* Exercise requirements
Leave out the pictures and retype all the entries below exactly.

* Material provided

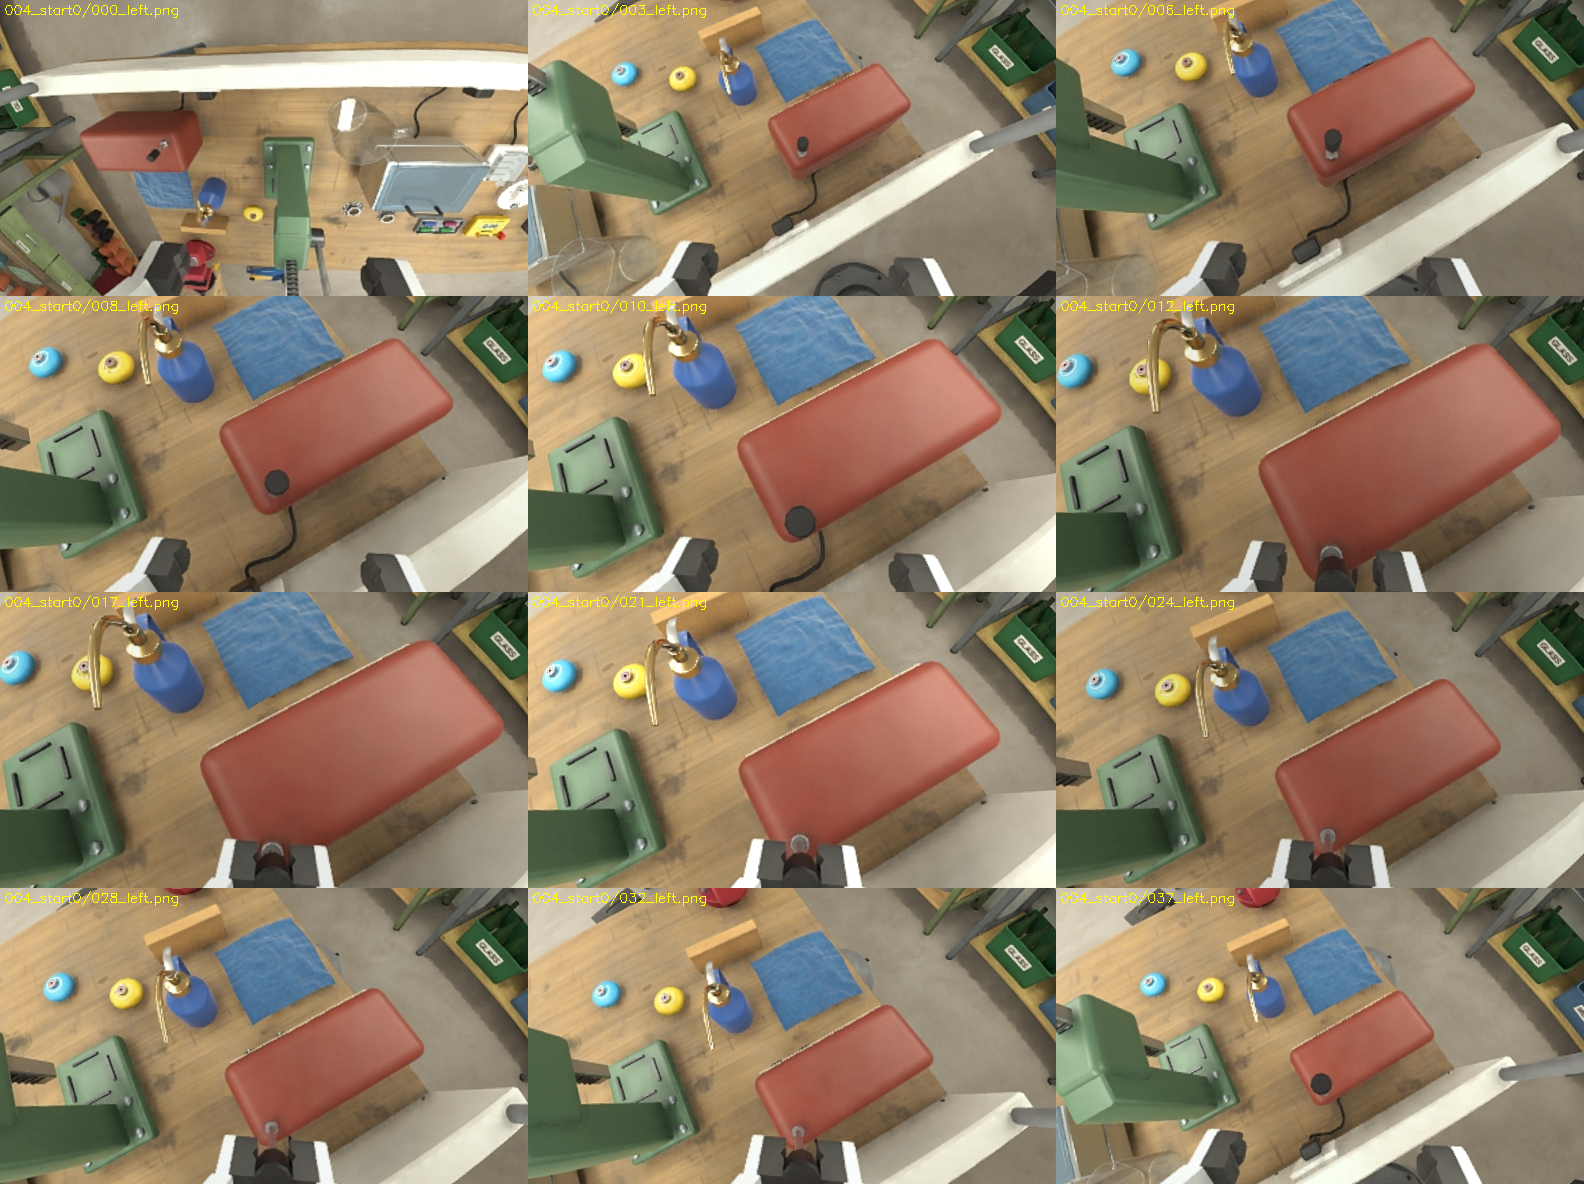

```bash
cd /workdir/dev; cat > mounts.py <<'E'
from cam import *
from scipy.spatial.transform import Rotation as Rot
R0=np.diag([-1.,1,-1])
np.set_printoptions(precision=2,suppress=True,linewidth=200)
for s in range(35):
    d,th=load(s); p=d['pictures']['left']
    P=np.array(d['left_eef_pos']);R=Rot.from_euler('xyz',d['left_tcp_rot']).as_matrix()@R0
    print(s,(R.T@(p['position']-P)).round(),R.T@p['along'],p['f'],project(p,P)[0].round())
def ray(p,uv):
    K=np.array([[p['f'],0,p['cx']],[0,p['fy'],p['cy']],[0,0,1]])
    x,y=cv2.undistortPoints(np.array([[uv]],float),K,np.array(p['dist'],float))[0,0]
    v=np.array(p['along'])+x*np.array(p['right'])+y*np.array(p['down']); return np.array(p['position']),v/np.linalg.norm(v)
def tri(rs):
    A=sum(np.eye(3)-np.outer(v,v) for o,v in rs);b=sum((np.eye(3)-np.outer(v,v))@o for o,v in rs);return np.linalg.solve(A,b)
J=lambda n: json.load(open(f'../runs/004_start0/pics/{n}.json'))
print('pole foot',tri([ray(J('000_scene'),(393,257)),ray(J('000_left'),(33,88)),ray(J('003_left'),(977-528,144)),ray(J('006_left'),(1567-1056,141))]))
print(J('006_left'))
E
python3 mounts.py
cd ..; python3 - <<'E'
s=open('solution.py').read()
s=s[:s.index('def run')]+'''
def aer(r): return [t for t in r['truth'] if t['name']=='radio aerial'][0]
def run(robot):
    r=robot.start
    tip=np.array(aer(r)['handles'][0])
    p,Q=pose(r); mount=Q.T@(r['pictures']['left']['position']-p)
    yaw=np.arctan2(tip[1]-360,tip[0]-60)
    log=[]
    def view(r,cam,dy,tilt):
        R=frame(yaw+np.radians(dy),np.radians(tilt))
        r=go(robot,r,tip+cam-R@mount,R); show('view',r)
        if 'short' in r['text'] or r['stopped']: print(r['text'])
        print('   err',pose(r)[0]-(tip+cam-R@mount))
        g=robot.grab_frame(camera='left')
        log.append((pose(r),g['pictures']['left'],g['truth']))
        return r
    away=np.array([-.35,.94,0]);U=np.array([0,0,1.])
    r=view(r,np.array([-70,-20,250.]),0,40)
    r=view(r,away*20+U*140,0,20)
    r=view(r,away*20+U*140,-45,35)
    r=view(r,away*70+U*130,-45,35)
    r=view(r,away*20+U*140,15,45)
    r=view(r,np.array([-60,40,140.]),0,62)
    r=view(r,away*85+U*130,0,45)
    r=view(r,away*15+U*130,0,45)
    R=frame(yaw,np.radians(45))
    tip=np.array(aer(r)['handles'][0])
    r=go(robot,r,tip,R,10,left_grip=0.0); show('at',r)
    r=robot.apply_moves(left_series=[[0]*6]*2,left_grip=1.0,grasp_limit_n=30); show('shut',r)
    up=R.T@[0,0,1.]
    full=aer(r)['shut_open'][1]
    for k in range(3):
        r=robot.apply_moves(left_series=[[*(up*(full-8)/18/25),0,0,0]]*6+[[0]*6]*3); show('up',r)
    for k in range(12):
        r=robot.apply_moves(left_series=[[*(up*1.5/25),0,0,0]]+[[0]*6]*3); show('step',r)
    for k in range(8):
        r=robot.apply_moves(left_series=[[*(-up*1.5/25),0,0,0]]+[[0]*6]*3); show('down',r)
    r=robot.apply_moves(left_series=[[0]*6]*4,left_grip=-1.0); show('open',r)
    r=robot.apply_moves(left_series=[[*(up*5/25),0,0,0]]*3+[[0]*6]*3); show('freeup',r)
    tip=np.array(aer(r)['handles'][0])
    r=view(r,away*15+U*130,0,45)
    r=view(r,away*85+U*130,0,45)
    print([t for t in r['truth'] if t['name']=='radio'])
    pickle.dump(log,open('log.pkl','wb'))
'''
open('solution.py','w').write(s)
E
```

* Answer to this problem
```bash
cd /workdir/dev; cat > mounts.py <<'E'
from cam import *
from scipy.spatial.transform import Rotation as Rot
R0=np.diag([-1.,1,-1])
np.set_printoptions(precision=2,suppress=True,linewidth=200)
for s in range(35):
    d,th=load(s); p=d['pictures']['left']
    P=np.array(d['left_eef_pos']);R=Rot.from_euler('xyz',d['left_tcp_rot']).as_matrix()@R0
    print(s,(R.T@(p['position']-P)).round(),R.T@p['along'],p['f'],project(p,P)[0].round())
def ray(p,uv):
    K=np.array([[p['f'],0,p['cx']],[0,p['fy'],p['cy']],[0,0,1]])
    x,y=cv2.undistortPoints(np.array([[uv]],float),K,np.array(p['dist'],float))[0,0]
    v=np.array(p['along'])+x*np.array(p['right'])+y*np.array(p['down']); return np.array(p['position']),v/np.linalg.norm(v)
def tri(rs):
    A=sum(np.eye(3)-np.outer(v,v) for o,v in rs);b=sum((np.eye(3)-np.outer(v,v))@o for o,v in rs);return np.linalg.solve(A,b)
J=lambda n: json.load(open(f'../runs/004_start0/pics/{n}.json'))
print('pole foot',tri([ray(J('000_scene'),(393,257)),ray(J('000_left'),(33,88)),ray(J('003_left'),(977-528,144)),ray(J('006_left'),(1567-1056,141))]))
print(J('006_left'))
E
python3 mounts.py
cd ..; python3 - <<'E'
s=open('solution.py').read()
s=s[:s.index('def run')]+'''
def aer(r): return [t for t in r['truth'] if t['name']=='radio aerial'][0]
def run(robot):
    r=robot.start
    tip=np.array(aer(r)['handles'][0])
    p,Q=pose(r); mount=Q.T@(r['pictures']['left']['position']-p)
    yaw=np.arctan2(tip[1]-360,tip[0]-60)
    log=[]
    def view(r,cam,dy,tilt):
        R=frame(yaw+np.radians(dy),np.radians(tilt))
        r=go(robot,r,tip+cam-R@mount,R); show('view',r)
        if 'short' in r['text'] or r['stopped']: print(r['text'])
        print('   err',pose(r)[0]-(tip+cam-R@mount))
        g=robot.grab_frame(camera='left')
        log.append((pose(r),g['pictures']['left'],g['truth']))
        return r
    away=np.array([-.35,.94,0]);U=np.array([0,0,1.])
    r=view(r,np.array([-70,-20,250.]),0,40)
    r=view(r,away*20+U*140,0,20)
    r=view(r,away*20+U*140,-45,35)
    r=view(r,away*70+U*130,-45,35)
    r=view(r,away*20+U*140,15,45)
    r=view(r,np.array([-60,40,140.]),0,62)
    r=view(r,away*85+U*130,0,45)
    r=view(r,away*15+U*130,0,45)
    R=frame(yaw,np.radians(45))
    tip=np.array(aer(r)['handles'][0])
    r=go(robot,r,tip,R,10,left_grip=0.0); show('at',r)
    r=robot.apply_moves(left_series=[[0]*6]*2,left_grip=1.0,grasp_limit_n=30); show('shut',r)
    up=R.T@[0,0,1.]
    full=aer(r)['shut_open'][1]
    for k in range(3):
        r=robot.apply_moves(left_series=[[*(up*(full-8)/18/25),0,0,0]]*6+[[0]*6]*3); show('up',r)
    for k in range(12):
        r=robot.apply_moves(left_series=[[*(up*1.5/25),0,0,0]]+[[0]*6]*3); show('step',r)
    for k in range(8):
        r=robot.apply_moves(left_series=[[*(-up*1.5/25),0,0,0]]+[[0]*6]*3); show('down',r)
    r=robot.apply_moves(left_series=[[0]*6]*4,left_grip=-1.0); show('open',r)
    r=robot.apply_moves(left_series=[[*(up*5/25),0,0,0]]*3+[[0]*6]*3); show('freeup',r)
    tip=np.array(aer(r)['handles'][0])
    r=view(r,away*15+U*130,0,45)
    r=view(r,away*85+U*130,0,45)
    print([t for t in r['truth'] if t['name']=='radio'])
    pickle.dump(log,open('log.pkl','wb'))
'''
open('solution.py','w').write(s)
E
```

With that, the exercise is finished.